Le titre intrigue. Anthracite, est-ce une espèce de charbon ou tout bonnement une couleur ? Il s'agit « de la fierté de Donbass, le plus riche et le plus carboné de tous les charbons» p. 63, « l' avenir était couleur d'anthracite » p.70. Cette allégorie est reprise comme un fil rouge au travers de ce roman déroutant et fascinant qui se lit d'une traite.

Ce livre nous raconte l'histoire de deux amis dont le destin est bizarrement lié malgré deux vies diamétralement opposées. L'histoire nous fait plonger au coeur de la guerre et nous fait découvrir la région de Donbass, poumon industriel vieillissant du pays. Deux protagonistes. Deux amis. Deux points de vues sur le conflit. “Nous avions grandi côte à côte pour en définitive devenir des contraires comme si nous n'avions pas respiré le même air. » p. 22 L'auteur crée un lien fort avec ses personnages.
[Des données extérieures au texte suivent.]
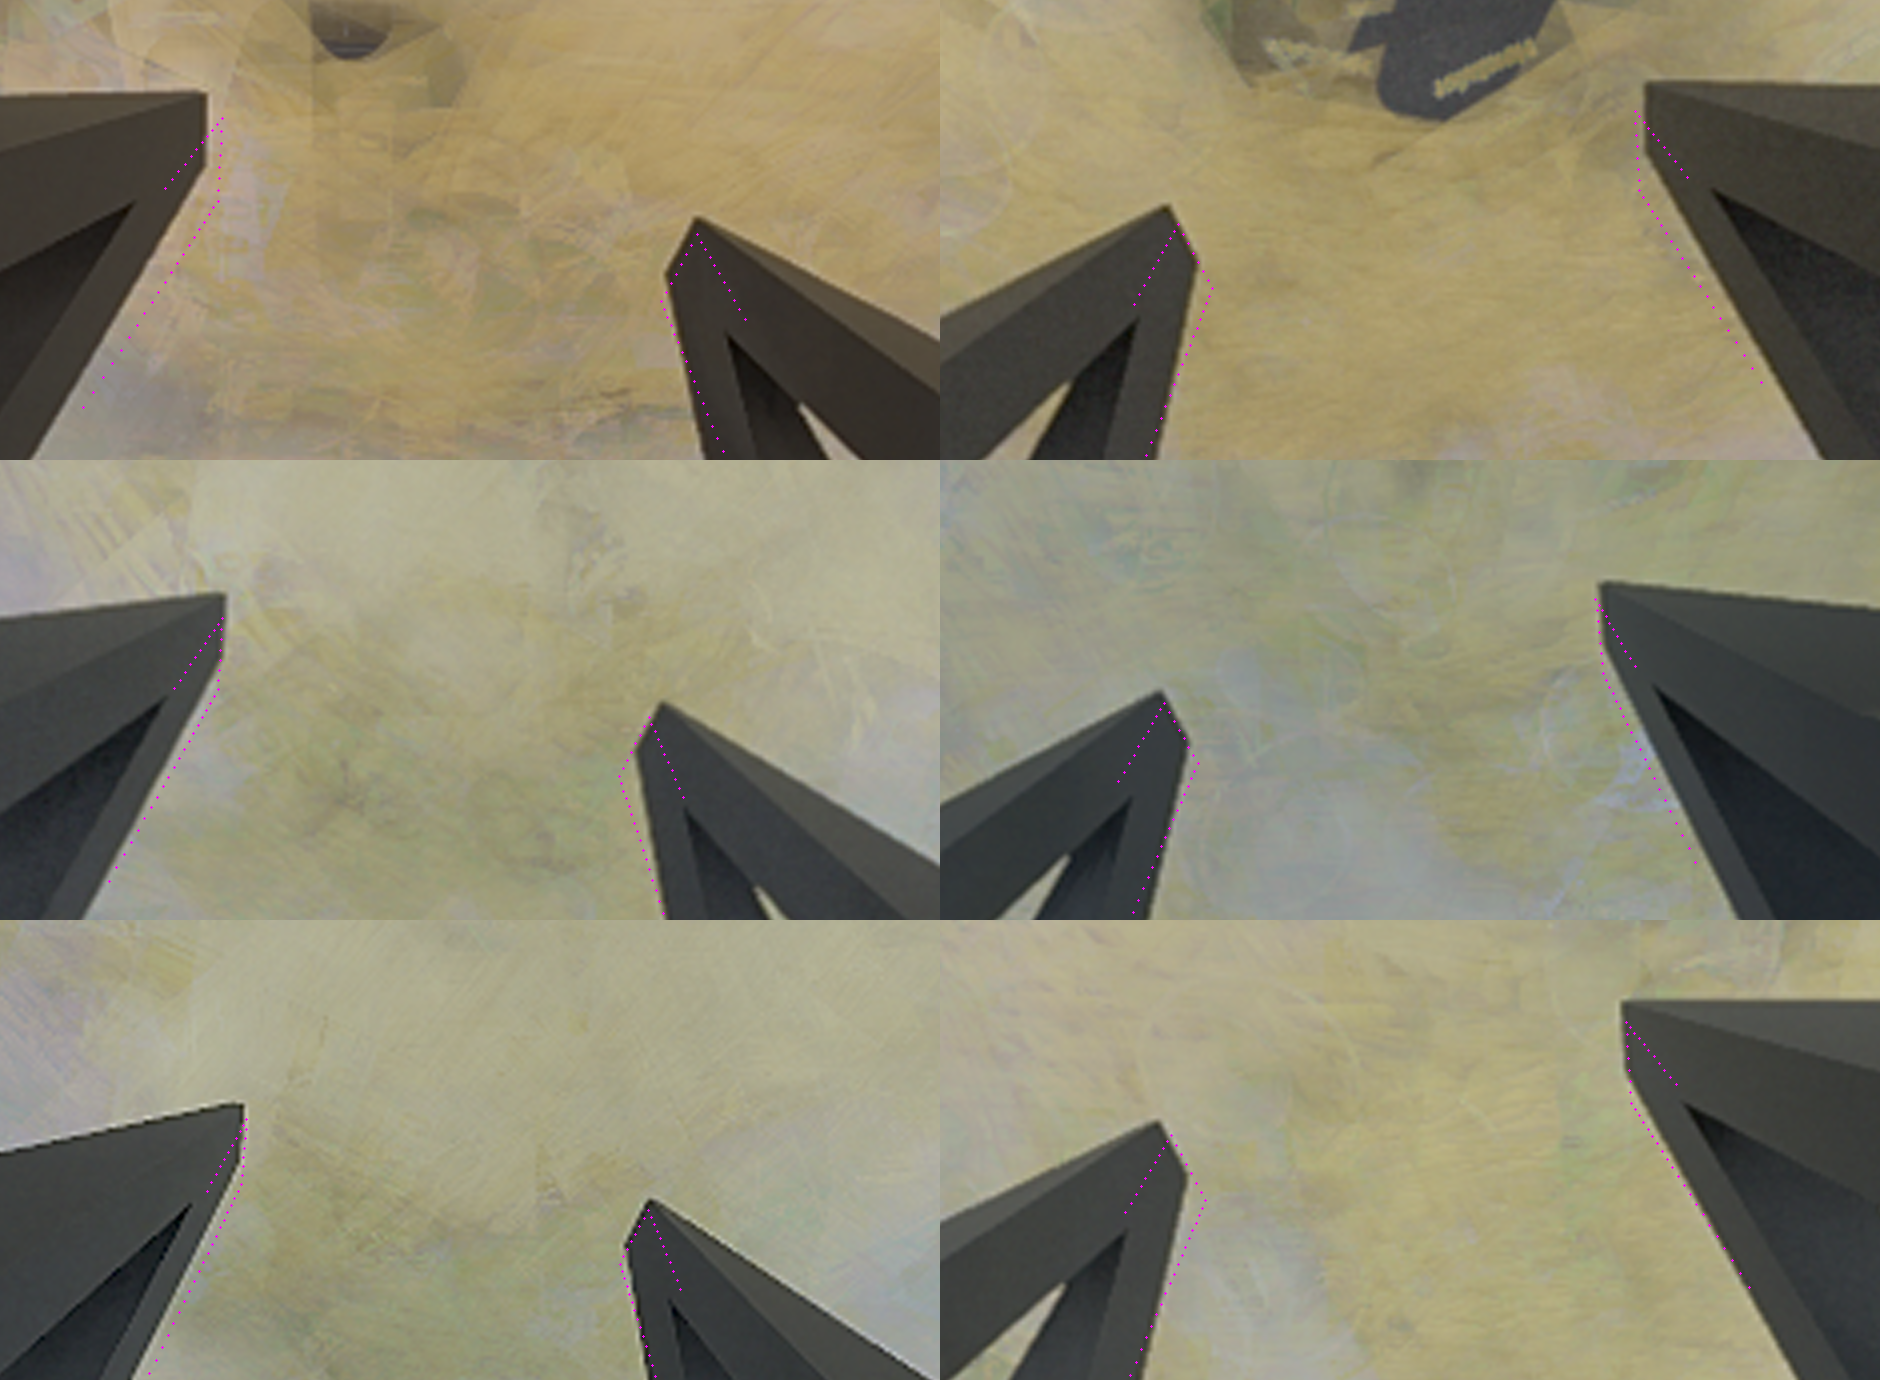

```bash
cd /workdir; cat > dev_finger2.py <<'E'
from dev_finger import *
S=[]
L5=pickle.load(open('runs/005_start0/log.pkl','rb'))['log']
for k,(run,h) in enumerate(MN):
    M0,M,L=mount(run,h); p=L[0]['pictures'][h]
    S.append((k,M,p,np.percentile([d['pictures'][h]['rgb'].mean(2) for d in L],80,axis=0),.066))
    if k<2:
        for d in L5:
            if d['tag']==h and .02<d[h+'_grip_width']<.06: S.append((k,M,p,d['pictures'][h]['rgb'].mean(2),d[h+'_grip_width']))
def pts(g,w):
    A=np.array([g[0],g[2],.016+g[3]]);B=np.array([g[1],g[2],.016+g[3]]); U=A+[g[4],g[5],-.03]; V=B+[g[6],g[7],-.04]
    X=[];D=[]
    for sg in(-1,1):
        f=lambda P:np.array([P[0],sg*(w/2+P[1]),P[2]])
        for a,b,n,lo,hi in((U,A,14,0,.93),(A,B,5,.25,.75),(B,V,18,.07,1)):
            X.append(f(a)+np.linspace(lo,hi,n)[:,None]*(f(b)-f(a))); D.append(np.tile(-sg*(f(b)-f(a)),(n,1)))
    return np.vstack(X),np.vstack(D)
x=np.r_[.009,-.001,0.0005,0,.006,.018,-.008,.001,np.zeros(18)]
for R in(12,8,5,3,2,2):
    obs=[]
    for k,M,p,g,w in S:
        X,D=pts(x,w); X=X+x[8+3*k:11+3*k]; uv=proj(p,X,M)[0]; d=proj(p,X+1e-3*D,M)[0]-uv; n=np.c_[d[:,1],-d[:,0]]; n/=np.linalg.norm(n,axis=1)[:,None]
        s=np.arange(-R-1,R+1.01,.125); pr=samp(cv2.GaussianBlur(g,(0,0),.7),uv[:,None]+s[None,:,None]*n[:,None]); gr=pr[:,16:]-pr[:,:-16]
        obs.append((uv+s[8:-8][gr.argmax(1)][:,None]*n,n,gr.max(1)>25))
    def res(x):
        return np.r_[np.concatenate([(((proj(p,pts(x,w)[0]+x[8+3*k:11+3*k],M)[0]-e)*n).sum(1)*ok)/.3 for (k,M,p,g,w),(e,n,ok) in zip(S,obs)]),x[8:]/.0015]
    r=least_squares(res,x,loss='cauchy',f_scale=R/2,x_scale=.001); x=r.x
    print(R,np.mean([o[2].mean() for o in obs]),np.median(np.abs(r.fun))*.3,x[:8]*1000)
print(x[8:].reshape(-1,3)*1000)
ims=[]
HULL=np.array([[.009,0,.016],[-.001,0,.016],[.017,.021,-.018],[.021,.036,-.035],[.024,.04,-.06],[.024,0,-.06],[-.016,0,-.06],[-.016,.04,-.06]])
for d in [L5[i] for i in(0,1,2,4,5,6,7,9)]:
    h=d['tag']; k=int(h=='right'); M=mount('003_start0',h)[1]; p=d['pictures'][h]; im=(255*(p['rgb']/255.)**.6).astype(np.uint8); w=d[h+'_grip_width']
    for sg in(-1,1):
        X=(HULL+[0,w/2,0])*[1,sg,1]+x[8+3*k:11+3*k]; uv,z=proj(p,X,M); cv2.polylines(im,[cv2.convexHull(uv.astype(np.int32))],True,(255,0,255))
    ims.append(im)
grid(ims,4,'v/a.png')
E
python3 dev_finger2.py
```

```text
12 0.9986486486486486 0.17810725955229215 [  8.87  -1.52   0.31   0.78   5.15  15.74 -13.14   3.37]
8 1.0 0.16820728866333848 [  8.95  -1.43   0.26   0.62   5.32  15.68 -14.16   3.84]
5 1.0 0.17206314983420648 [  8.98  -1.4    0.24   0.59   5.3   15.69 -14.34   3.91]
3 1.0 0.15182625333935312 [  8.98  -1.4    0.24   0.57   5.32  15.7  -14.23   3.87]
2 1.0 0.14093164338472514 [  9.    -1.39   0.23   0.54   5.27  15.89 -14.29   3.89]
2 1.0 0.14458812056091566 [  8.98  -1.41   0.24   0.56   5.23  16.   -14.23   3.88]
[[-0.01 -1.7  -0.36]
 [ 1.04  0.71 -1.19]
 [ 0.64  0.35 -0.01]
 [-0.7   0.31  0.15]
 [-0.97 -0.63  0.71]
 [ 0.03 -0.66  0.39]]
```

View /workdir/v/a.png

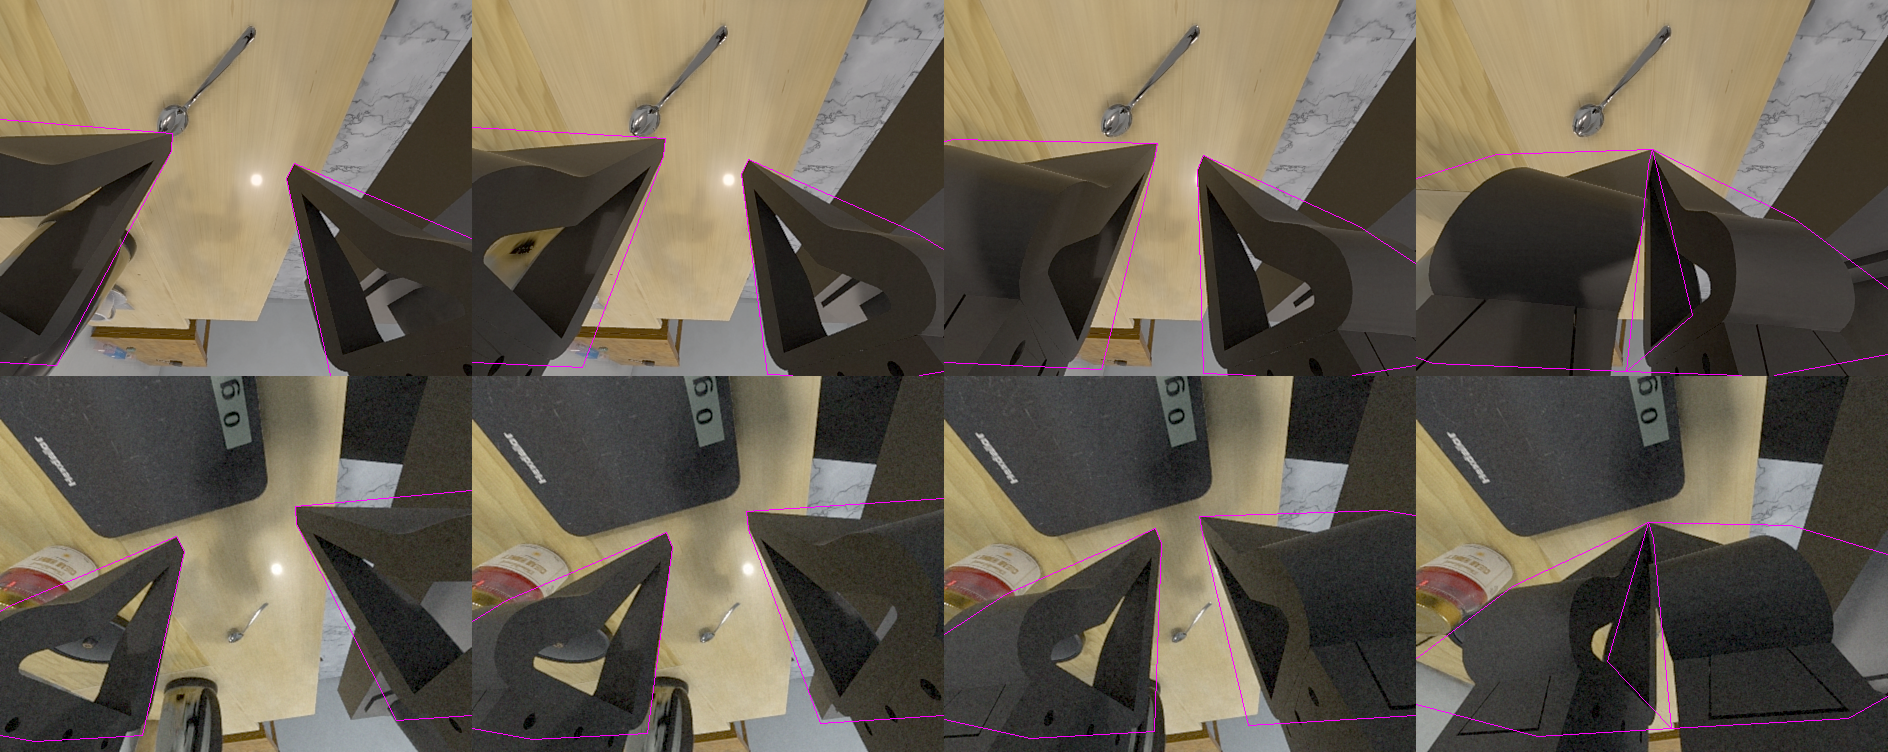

Dans ce roman à deux voix, il donne l'occasion à chacun de ses protagonistes de susciter l'empathie tout en explorant la question de l'absurdité de la guerre ou du courage que procurent l'amitié et l'amour.

Meme si je ne suivais pas de près le conflit ukranien, Anthracite a été pour moi une lecture exceptionnelle, le scénario est bien ficelé, le suspense est intense, les personnages sont truculents. Ce livre est un concentré d'émotions, d'humour, d'aphorismes, de références culturelles, historiques et géographiques variées. L'écriture est éblouissante et limpide, il n'y a pas une ligne de trop.

Un roman à lire sans modération.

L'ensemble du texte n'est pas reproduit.